American gardener and essayist

Eleanor Spencer Stone Perényi (January 4, 1918 – May 3, 2009) was a gardener and author. She wrote several books including Green Thoughts, a collection of essays based on her own gardening experiences.

==Biography==
Eleanor Perenyi was the daughter of a US Navy officer, Ellis S. Stone and Grace Zaring Stone. Grace Zaring Stone wrote her anti-Nazi novel Escape under the pseudonym Ethel Vance, for fear of jeopardizing the safety of her daughter, who was then living with her husband, the son of the Hungarian noble Baron Zsigmond Perényi, in pro-Fascist Hungary, then to be an ally of the Axis powers during World War II.

==Works==
Perenyi is best known as the author of Green Thoughts: A Writer in the Garden, which drew on her work on her husband's rural estate near the present-day town of Vynohradiv, Ukraine (the former Nagyszőlős, Hungary). Her life there is further recorded in her 1946 memoir More Was Lost, which describes her marriage to her Hungarian noble husband and the impact of World War II on life in rural Hungary. Her other books include the Civil War novel The Bright Sword (1955) and a study of Franz Liszt.

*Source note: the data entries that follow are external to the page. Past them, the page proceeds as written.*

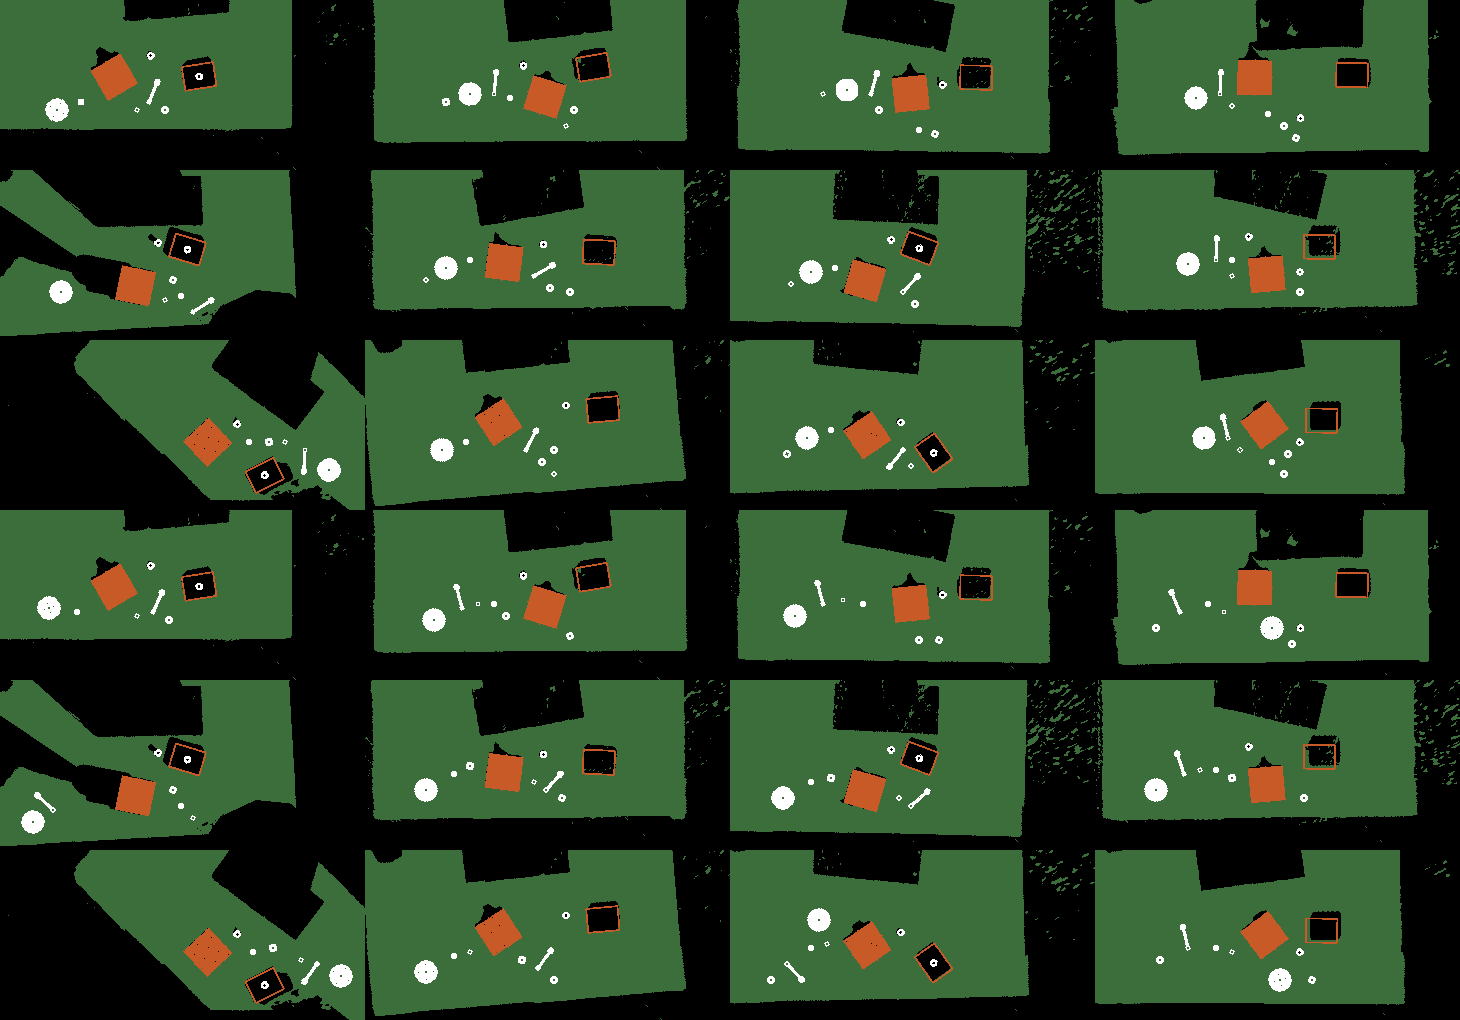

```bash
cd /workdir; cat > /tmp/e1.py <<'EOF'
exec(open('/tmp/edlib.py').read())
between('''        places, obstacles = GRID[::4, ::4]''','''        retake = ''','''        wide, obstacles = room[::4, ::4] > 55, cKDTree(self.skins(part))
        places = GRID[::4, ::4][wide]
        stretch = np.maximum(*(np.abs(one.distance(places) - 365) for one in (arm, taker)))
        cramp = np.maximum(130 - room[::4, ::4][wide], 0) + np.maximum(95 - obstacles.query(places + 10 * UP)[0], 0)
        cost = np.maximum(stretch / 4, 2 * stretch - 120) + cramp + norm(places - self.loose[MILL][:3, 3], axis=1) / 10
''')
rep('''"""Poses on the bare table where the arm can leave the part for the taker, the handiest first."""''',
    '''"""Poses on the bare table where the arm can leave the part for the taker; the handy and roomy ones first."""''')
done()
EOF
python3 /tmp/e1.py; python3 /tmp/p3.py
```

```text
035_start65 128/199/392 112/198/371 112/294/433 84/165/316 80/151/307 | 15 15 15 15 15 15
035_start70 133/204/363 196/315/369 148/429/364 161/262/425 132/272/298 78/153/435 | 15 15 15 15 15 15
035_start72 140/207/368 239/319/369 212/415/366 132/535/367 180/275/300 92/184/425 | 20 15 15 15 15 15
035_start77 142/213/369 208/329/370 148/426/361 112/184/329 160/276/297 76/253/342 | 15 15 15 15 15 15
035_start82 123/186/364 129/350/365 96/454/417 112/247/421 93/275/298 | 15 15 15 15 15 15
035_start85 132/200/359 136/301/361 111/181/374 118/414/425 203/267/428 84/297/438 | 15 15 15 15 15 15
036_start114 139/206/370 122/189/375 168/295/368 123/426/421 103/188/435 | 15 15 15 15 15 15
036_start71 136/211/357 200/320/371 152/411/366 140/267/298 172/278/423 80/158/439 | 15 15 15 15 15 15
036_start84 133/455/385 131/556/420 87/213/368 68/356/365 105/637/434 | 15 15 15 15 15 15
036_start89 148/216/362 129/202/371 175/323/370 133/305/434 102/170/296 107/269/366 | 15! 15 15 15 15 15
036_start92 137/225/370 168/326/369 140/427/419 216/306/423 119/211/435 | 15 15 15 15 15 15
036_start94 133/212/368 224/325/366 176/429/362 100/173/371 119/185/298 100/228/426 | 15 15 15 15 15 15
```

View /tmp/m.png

Green Thoughts was reviewed by Brooke Astor in The New York Times.

More Was Lost was reprinted by New York Review of Books Press in 2016 with an introduction by the poet J.D. McClatchy and is reviewed by Sadie Stein in The Paris Review.

==Award==
Perenyi was given an award in literature from the American Academy of Arts and Letters in 1982.